A steel forging consists of a 6 × 2 × 2-in. rectangular prism and two cylinders with a diameter of 2 in. and length of 3 in. as shown. Determine the moments of inertia of the forging with respect to the coordinate axes. The specific weight of steel is 490 lb/ft³.
STRATEGY: Compute the moments of inertia of each component from Fig. 9.28 using the parallel-axis theorem when necessary.
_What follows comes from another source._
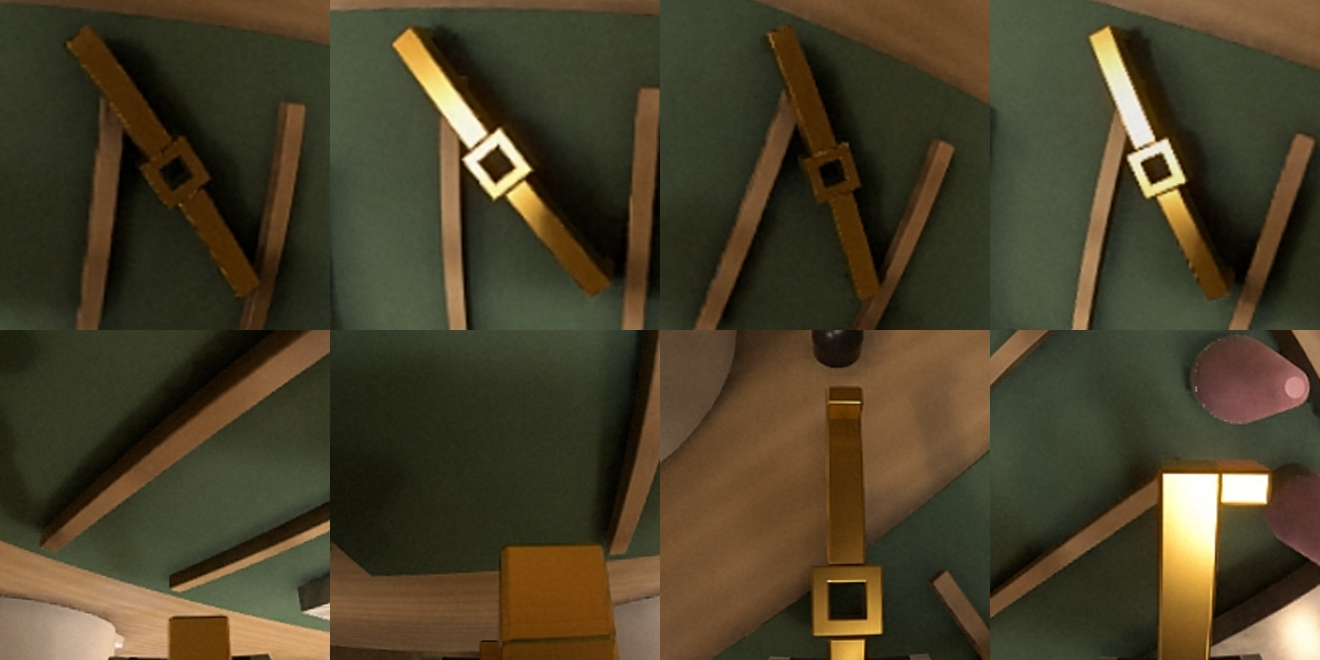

Note that all lengths should be expressed in feet to be consistent with the units for the given specific weight.
MODELING and ANALYSIS:
Computation of Masses.
Prism
V=(2 \text { in. })(2 \text { in. })(6 \text { in. })=24 ~\mathrm{in}^3
W=\frac{\left(24 ~\mathrm{in}^3\right)\left(490 ~\mathrm{lb} / \mathrm{ft}^3\right)}{1728 ~\mathrm{in}^3 / \mathrm{ft}^3}=6.81 ~\mathrm{lb}
m=\frac{6.81 ~\mathrm{lb}}{32.2 ~\mathrm{ft} / \mathrm{s}^2}=0.211 ~\mathrm{lb} \cdot \mathrm{s}^2 / \mathrm{ft}
Each Cylinder
V=\pi(1 \text { in. })^2(3 \text { in. })=9.42 ~\mathrm{in}^3
W=\frac{\left(9.42 ~\mathrm{in}^3\right)\left(490 ~\mathrm{lb} / \mathrm{ft}^3\right)}{1728 ~\mathrm{in}^3 / \mathrm{ft}^3}=2.67 ~\mathrm{lb}
m=\frac{2.67 ~\mathrm{lb}}{32.2 ~\mathrm{ft} / \mathrm{s}^2}=0.0829 ~\mathrm{lb} \cdot \mathrm{s}^2 / \mathrm{ft}
Moments of Inertia (Fig. 1).
Prism
I_x=I_z=\frac{1}{12}\left(0.211 ~\mathrm{lb} \cdot \mathrm{s}^2 / \mathrm{ft}\right)\left[\left(\frac{6}{12} \mathrm{ft}\right)^2+\left(\frac{2}{12} \mathrm{ft}\right)^2\right]=4.88 \times 10^{-3} ~\mathrm{lb} \cdot \mathrm{ft} \cdot \mathrm{s}^2
I_y=\frac{1}{12}\left(0.211 ~\mathrm{lb} \cdot \mathrm{s}^2 / \mathrm{ft}\right)\left[\left(\frac{2}{12} \mathrm{ft}\right)^2+\left(\frac{2}{12} \mathrm{ft}\right)^2\right]=0.977 \times 10^{-3} ~\mathrm{lb} \cdot \mathrm{ft} \cdot \mathrm{s}^2
Each Cylinder
\begin{aligned}I_x=\frac{1}{2} m a^2+m \bar{y}^2= & \frac{1}{2}\left(0.0829 ~\mathrm{lb} \cdot \mathrm{s}^2 / \mathrm{ft}\right)\left(\frac{1}{12} \mathrm{ft}\right)^2 \\& +\left(0.0829 ~\mathrm{lb} \cdot \mathrm{s}^2 / \mathrm{ft}\right)\left(\frac{2}{12} \mathrm{ft}\right)^2=2.59 \times 10^{-3} ~\mathrm{lb} \cdot \mathrm{ft} \cdot \mathrm{s}^2\end{aligned}
\begin{aligned}I_y=\frac{1}{12} m\left(3 a^2+L^2\right) & =m \bar{x}^2=\frac{1}{12}\left(0.0829 ~\mathrm{lb} \cdot \mathrm{s}^2 / \mathrm{ft}\right)\left[3\left(\frac{1}{12} \mathrm{ft}\right)^2+\left(\frac{3}{12} \mathrm{ft}\right)^2\right] \\& +\left(0.0829 ~\mathrm{lb} \cdot \mathrm{s}^2 / \mathrm{ft}\right)\left(\frac{2.5}{12} \mathrm{ft}\right)^2=4.17 \times 10^{-3} ~\mathrm{lb} \cdot \mathrm{ft} \cdot \mathrm{s}^2\end{aligned}
\begin{array}{c}I_z=\frac{1}{12} m\left(3 a^2+L^2\right)+m\left(\bar{x}^2+\bar{y}^2\right)=\frac{1}{12}\left(0.0829 ~\mathrm{lb} \cdot \mathrm{s}^2 / \mathrm{ft}\right)\left[3\left(\frac{1}{12} \mathrm{ft}\right)^2+\left(\frac{3}{12} \mathrm{ft}\right)^2\right] \\+\left(0.0829 ~\mathrm{lb} \cdot \mathrm{s}^2 / \mathrm{ft}\right)\left[\left(\frac{2.5}{12} \mathrm{ft}\right)^2+\left(\frac{2}{12} \mathrm{ft}\right)^2\right]=6.48 \times 10^{-3} ~\mathrm{lb} \cdot \mathrm{ft} \cdot \mathrm{s}^2\end{array}
Entire Body. Adding the values obtained for the prism and two cylinders, you have
I_x=4.88 \times 10^{-3}+2\left(2.59 \times 10^{-3}\right) \quad I_x=10.06 \times 10^{-3} ~\mathrm{lb} \cdot \mathrm{ft} \cdot \mathrm{s}^2
I_y=0.977 \times 10^{-3}+2\left(4.17 \times 10^{-3}\right) \quad I_y=9.32 \times 10^{-3} ~\mathrm{lb} \cdot \mathrm{ft} \cdot \mathrm{s}^2
I_z=4.88 \times 10^{-3}+2\left(6.48 \times 10^{-3}\right) \quad I_z=17.84 \times 10^{-3} ~\mathrm{lb} \cdot \mathrm{ft} \cdot \mathrm{s}^2
REFLECT and THINK: The results indicate this forging has more resistance to rotation about the z axis (largest moment of inertia) than about the x or y axes. This makes intuitive sense, because more of the mass is farther from the z axis than from the x or y axes.